Emrich has been blown away by the support he has received from the Bears organization, led by owner Virginia McCaskey and chairman George H. McCaskey.

"They've been terrific," Emrich said. "You hear that term, 'You're like family.' Well, I feel like family because they've all been absolutely wonderful."

Emrich became one of the NFL's first strength coaches when the Bears hired him in 1971. Before accepting the job, he had already been working with several Chicago players such as Stan Jones, Doug Atkins and Ronnie Bull at a local YMCA.

Emrich's first contact with the Bears came prior to the 1963 season when he met with Halas to discuss isometric resistance training, a revolutionary concept at the time.

Emrich came to the Bears with impressive credentials. During a competitive weightlifting career that spanned 21 years, he participated in the 1952 Olympic Games in Helsinki, Finland, the 1954 world championships in Vienna, Austria, the 1955 world championships in Munich, Germany, and the 1959 Pan American Games in Chicago.
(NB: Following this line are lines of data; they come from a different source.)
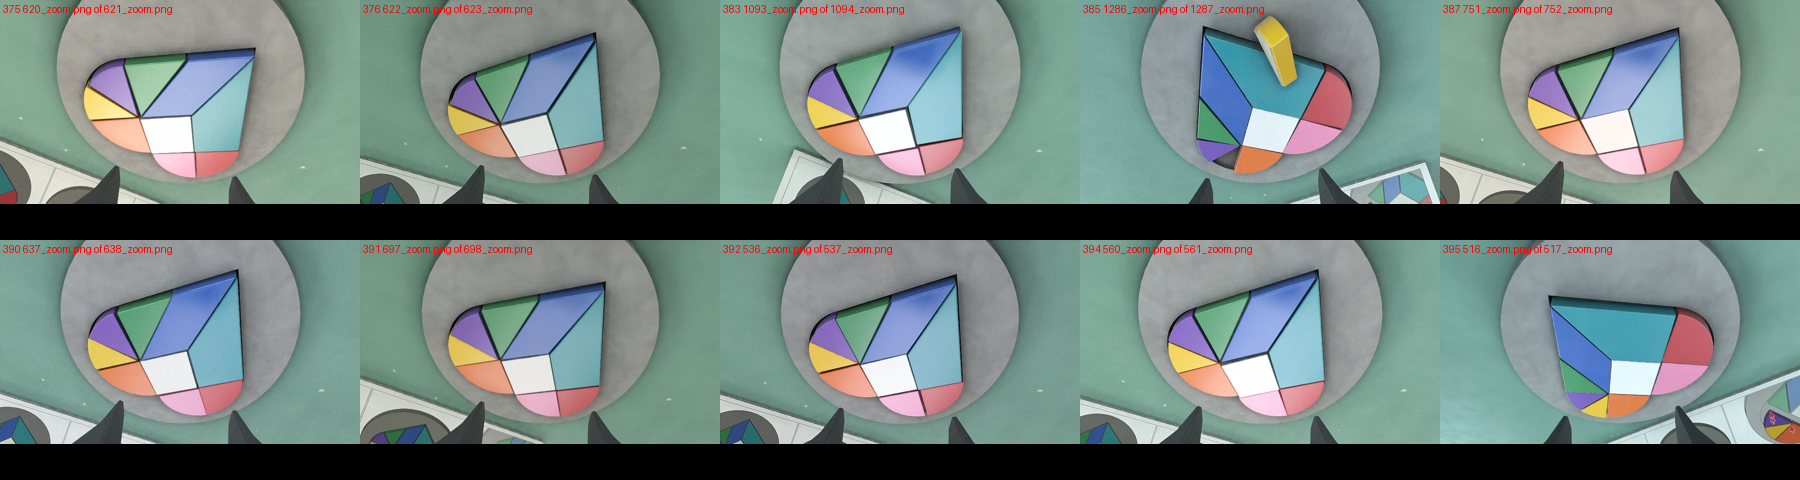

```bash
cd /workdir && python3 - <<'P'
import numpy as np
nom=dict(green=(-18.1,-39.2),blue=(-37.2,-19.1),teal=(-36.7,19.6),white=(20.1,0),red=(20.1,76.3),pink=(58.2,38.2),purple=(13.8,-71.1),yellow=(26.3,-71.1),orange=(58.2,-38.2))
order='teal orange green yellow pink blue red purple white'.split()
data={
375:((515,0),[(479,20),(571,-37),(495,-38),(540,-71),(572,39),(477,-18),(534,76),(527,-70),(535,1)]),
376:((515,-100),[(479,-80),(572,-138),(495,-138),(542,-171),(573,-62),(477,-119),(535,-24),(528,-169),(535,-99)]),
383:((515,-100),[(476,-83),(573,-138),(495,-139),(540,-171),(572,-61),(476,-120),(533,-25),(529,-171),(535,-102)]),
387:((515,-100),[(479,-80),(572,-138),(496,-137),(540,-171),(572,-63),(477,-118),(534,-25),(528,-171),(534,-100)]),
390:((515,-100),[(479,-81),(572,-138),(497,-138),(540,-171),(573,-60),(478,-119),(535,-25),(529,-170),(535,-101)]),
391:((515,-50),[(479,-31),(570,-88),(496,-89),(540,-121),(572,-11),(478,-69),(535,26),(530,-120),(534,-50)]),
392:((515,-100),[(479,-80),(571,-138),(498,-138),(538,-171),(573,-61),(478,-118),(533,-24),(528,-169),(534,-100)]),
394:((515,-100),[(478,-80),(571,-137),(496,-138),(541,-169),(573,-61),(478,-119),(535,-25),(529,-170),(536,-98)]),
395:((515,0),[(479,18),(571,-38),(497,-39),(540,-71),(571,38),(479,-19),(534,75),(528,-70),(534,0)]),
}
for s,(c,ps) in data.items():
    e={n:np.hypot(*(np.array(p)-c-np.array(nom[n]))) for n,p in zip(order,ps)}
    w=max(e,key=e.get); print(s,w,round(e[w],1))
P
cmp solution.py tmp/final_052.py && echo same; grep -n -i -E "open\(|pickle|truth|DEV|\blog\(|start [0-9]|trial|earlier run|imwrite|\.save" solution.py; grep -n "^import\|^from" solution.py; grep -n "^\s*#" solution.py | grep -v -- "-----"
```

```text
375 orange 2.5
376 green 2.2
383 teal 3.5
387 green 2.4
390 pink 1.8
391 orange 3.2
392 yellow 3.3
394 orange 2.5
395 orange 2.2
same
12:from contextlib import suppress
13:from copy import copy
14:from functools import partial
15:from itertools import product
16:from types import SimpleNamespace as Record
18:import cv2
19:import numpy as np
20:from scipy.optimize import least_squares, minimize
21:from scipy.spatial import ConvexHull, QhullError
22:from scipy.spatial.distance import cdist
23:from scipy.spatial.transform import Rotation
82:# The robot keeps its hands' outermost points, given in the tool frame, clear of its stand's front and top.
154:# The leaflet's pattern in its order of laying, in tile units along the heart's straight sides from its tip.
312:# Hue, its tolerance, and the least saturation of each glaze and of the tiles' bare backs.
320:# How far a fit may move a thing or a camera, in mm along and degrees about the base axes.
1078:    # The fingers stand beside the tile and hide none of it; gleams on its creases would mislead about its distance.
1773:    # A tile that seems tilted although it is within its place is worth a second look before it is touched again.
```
A member of the USA Weightlifting Hall of Fame, Emrich won four national titles and in 1957 became the world's first man under 200 pounds to clean and jerk 400 pounds.

Unlike many of his competitors, Emrich never worked with a coach or a trainer. He started lifting weights in 1946 as a 15-year-old who stood 5-6 and weighed 110 pounds, training at home with homemade cans of sand and cement and cable-chest expanders.

While Emrich hasn't been the Bears' strength coach since 1991, the team named its weight room after him in 2008 and he continues to provide strength-training tips to players. He has worked in an administrative capacity with the team for nearly three decades, handling a myriad of responsibilities. Emrich has also served as a training camp coordinator since 1984, a role he has shared with Brian McCaskey the past 20 years.

Emrich feels that spending so much of his life in the gym has helped him recover from the fall, the bleeding ulcer and colon cancer.

"All that hard work I've done in the past, I think gave me enough strength that I could go through all of this stuff," Emrich said.

"What I tell people is that you play a sport and you give it your all. After that, you're training for life. Everything you do in working out to me is like putting money into your health bank. So the more you're working out, the more you're stacking up your health bank. The day may come when you do need it in some emergency and you have the strength to do it. That's the good part of exercise."